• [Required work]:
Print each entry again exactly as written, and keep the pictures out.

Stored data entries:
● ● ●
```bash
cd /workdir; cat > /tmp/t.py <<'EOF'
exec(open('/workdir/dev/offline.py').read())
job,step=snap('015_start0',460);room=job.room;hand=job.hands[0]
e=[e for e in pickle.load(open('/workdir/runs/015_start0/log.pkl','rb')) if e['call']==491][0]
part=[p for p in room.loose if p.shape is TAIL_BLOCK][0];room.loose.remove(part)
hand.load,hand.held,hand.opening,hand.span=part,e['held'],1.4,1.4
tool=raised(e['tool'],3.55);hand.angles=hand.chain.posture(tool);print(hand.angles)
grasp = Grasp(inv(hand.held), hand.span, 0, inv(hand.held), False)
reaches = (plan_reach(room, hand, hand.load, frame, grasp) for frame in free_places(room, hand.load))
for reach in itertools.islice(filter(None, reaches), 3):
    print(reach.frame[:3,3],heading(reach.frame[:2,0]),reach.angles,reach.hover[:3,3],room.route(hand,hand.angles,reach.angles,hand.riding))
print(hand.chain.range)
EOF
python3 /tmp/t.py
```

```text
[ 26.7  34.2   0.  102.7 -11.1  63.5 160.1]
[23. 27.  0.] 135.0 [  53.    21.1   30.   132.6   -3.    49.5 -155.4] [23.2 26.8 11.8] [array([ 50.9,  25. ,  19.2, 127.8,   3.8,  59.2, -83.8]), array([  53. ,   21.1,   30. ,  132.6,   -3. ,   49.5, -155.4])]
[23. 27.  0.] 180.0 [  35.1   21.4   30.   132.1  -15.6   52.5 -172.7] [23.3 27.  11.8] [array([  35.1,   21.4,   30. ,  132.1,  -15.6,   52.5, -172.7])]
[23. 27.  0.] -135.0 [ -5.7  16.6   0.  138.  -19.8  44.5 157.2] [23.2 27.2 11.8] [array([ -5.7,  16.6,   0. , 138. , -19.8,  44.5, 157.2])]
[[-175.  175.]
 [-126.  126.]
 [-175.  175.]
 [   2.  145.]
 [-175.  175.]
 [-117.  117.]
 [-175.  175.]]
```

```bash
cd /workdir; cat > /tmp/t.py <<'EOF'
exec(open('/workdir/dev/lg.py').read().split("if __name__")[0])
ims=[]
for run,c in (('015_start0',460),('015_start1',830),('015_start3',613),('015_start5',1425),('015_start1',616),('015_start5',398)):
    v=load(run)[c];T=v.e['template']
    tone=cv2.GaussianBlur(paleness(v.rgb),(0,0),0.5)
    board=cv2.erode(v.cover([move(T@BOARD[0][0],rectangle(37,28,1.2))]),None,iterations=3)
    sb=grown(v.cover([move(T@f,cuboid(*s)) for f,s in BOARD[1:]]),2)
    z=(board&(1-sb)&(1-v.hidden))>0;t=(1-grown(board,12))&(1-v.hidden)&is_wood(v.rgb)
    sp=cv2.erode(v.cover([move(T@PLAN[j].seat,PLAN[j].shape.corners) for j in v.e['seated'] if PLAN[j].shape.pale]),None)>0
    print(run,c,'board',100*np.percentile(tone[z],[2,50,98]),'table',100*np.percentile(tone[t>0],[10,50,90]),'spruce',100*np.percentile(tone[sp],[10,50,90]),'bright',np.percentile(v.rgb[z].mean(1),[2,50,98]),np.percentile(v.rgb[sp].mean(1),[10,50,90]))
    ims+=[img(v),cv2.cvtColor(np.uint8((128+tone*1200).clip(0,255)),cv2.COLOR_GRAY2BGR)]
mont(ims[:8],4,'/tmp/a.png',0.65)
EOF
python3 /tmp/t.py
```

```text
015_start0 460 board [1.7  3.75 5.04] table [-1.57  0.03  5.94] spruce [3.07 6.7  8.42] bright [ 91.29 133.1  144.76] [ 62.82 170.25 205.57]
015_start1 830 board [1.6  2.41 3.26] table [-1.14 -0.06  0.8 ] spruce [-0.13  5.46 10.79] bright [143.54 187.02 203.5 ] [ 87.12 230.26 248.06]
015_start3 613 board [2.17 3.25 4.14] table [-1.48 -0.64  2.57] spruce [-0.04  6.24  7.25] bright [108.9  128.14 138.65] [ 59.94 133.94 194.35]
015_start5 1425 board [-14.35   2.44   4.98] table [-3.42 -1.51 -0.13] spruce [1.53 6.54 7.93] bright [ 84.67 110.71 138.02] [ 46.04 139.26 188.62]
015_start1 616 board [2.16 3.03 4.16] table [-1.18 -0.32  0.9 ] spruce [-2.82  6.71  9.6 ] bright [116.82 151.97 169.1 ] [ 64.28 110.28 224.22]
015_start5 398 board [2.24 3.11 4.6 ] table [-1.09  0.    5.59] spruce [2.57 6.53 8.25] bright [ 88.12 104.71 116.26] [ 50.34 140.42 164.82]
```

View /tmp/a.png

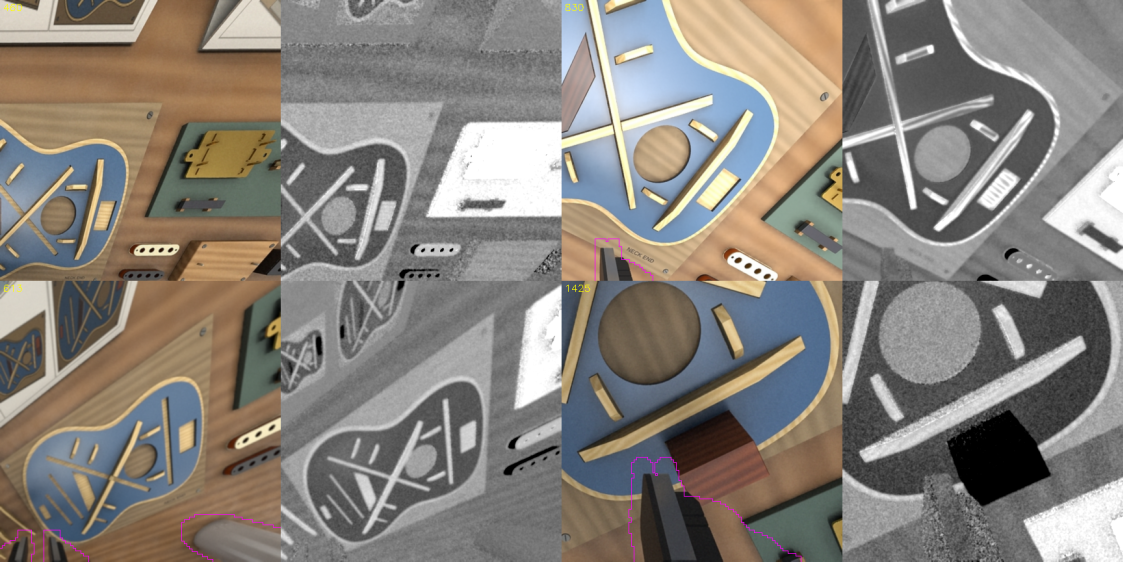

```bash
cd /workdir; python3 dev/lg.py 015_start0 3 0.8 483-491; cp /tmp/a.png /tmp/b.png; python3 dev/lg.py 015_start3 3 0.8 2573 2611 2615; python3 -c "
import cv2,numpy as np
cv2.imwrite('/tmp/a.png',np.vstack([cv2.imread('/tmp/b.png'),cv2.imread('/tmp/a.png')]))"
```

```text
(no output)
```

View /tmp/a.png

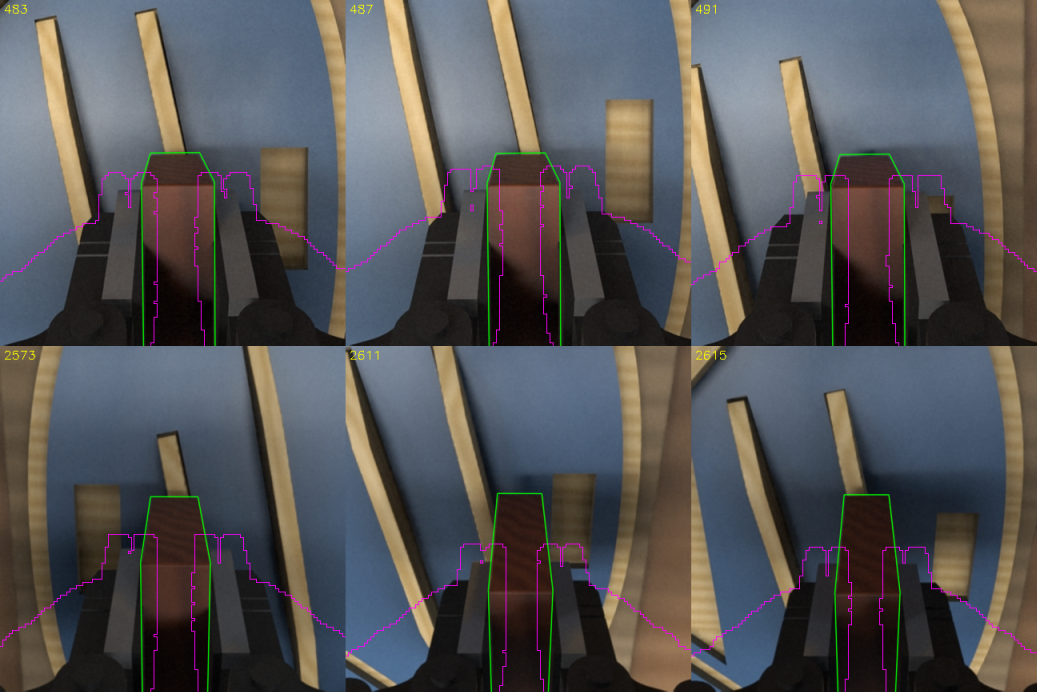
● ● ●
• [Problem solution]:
```bash
cd /workdir; cat > /tmp/t.py <<'EOF'
exec(open('/workdir/dev/offline.py').read())
job,step=snap('015_start0',460);room=job.room;hand=job.hands[0]
e=[e for e in pickle.load(open('/workdir/runs/015_start0/log.pkl','rb')) if e['call']==491][0]
part=[p for p in room.loose if p.shape is TAIL_BLOCK][0];room.loose.remove(part)
hand.load,hand.held,hand.opening,hand.span=part,e['held'],1.4,1.4
tool=raised(e['tool'],3.55);hand.angles=hand.chain.posture(tool);print(hand.angles)
grasp = Grasp(inv(hand.held), hand.span, 0, inv(hand.held), False)
reaches = (plan_reach(room, hand, hand.load, frame, grasp) for frame in free_places(room, hand.load))
for reach in itertools.islice(filter(None, reaches), 3):
    print(reach.frame[:3,3],heading(reach.frame[:2,0]),reach.angles,reach.hover[:3,3],room.route(hand,hand.angles,reach.angles,hand.riding))
print(hand.chain.range)
EOF
python3 /tmp/t.py
```

```text
[ 26.7  34.2   0.  102.7 -11.1  63.5 160.1]
[23. 27.  0.] 135.0 [  53.    21.1   30.   132.6   -3.    49.5 -155.4] [23.2 26.8 11.8] [array([ 50.9,  25. ,  19.2, 127.8,   3.8,  59.2, -83.8]), array([  53. ,   21.1,   30. ,  132.6,   -3. ,   49.5, -155.4])]
[23. 27.  0.] 180.0 [  35.1   21.4   30.   132.1  -15.6   52.5 -172.7] [23.3 27.  11.8] [array([  35.1,   21.4,   30. ,  132.1,  -15.6,   52.5, -172.7])]
[23. 27.  0.] -135.0 [ -5.7  16.6   0.  138.  -19.8  44.5 157.2] [23.2 27.2 11.8] [array([ -5.7,  16.6,   0. , 138. , -19.8,  44.5, 157.2])]
[[-175.  175.]
 [-126.  126.]
 [-175.  175.]
 [   2.  145.]
 [-175.  175.]
 [-117.  117.]
 [-175.  175.]]
```

```bash
cd /workdir; cat > /tmp/t.py <<'EOF'
exec(open('/workdir/dev/lg.py').read().split("if __name__")[0])
ims=[]
for run,c in (('015_start0',460),('015_start1',830),('015_start3',613),('015_start5',1425),('015_start1',616),('015_start5',398)):
    v=load(run)[c];T=v.e['template']
    tone=cv2.GaussianBlur(paleness(v.rgb),(0,0),0.5)
    board=cv2.erode(v.cover([move(T@BOARD[0][0],rectangle(37,28,1.2))]),None,iterations=3)
    sb=grown(v.cover([move(T@f,cuboid(*s)) for f,s in BOARD[1:]]),2)
    z=(board&(1-sb)&(1-v.hidden))>0;t=(1-grown(board,12))&(1-v.hidden)&is_wood(v.rgb)
    sp=cv2.erode(v.cover([move(T@PLAN[j].seat,PLAN[j].shape.corners) for j in v.e['seated'] if PLAN[j].shape.pale]),None)>0
    print(run,c,'board',100*np.percentile(tone[z],[2,50,98]),'table',100*np.percentile(tone[t>0],[10,50,90]),'spruce',100*np.percentile(tone[sp],[10,50,90]),'bright',np.percentile(v.rgb[z].mean(1),[2,50,98]),np.percentile(v.rgb[sp].mean(1),[10,50,90]))
    ims+=[img(v),cv2.cvtColor(np.uint8((128+tone*1200).clip(0,255)),cv2.COLOR_GRAY2BGR)]
mont(ims[:8],4,'/tmp/a.png',0.65)
EOF
python3 /tmp/t.py
```

```text
015_start0 460 board [1.7  3.75 5.04] table [-1.57  0.03  5.94] spruce [3.07 6.7  8.42] bright [ 91.29 133.1  144.76] [ 62.82 170.25 205.57]
015_start1 830 board [1.6  2.41 3.26] table [-1.14 -0.06  0.8 ] spruce [-0.13  5.46 10.79] bright [143.54 187.02 203.5 ] [ 87.12 230.26 248.06]
015_start3 613 board [2.17 3.25 4.14] table [-1.48 -0.64  2.57] spruce [-0.04  6.24  7.25] bright [108.9  128.14 138.65] [ 59.94 133.94 194.35]
015_start5 1425 board [-14.35   2.44   4.98] table [-3.42 -1.51 -0.13] spruce [1.53 6.54 7.93] bright [ 84.67 110.71 138.02] [ 46.04 139.26 188.62]
015_start1 616 board [2.16 3.03 4.16] table [-1.18 -0.32  0.9 ] spruce [-2.82  6.71  9.6 ] bright [116.82 151.97 169.1 ] [ 64.28 110.28 224.22]
015_start5 398 board [2.24 3.11 4.6 ] table [-1.09  0.    5.59] spruce [2.57 6.53 8.25] bright [ 88.12 104.71 116.26] [ 50.34 140.42 164.82]
```

View /tmp/a.png


```bash
cd /workdir; python3 dev/lg.py 015_start0 3 0.8 483-491; cp /tmp/a.png /tmp/b.png; python3 dev/lg.py 015_start3 3 0.8 2573 2611 2615; python3 -c "
import cv2,numpy as np
cv2.imwrite('/tmp/a.png',np.vstack([cv2.imread('/tmp/b.png'),cv2.imread('/tmp/a.png')]))"
```

```text
(no output)
```

View /tmp/a.png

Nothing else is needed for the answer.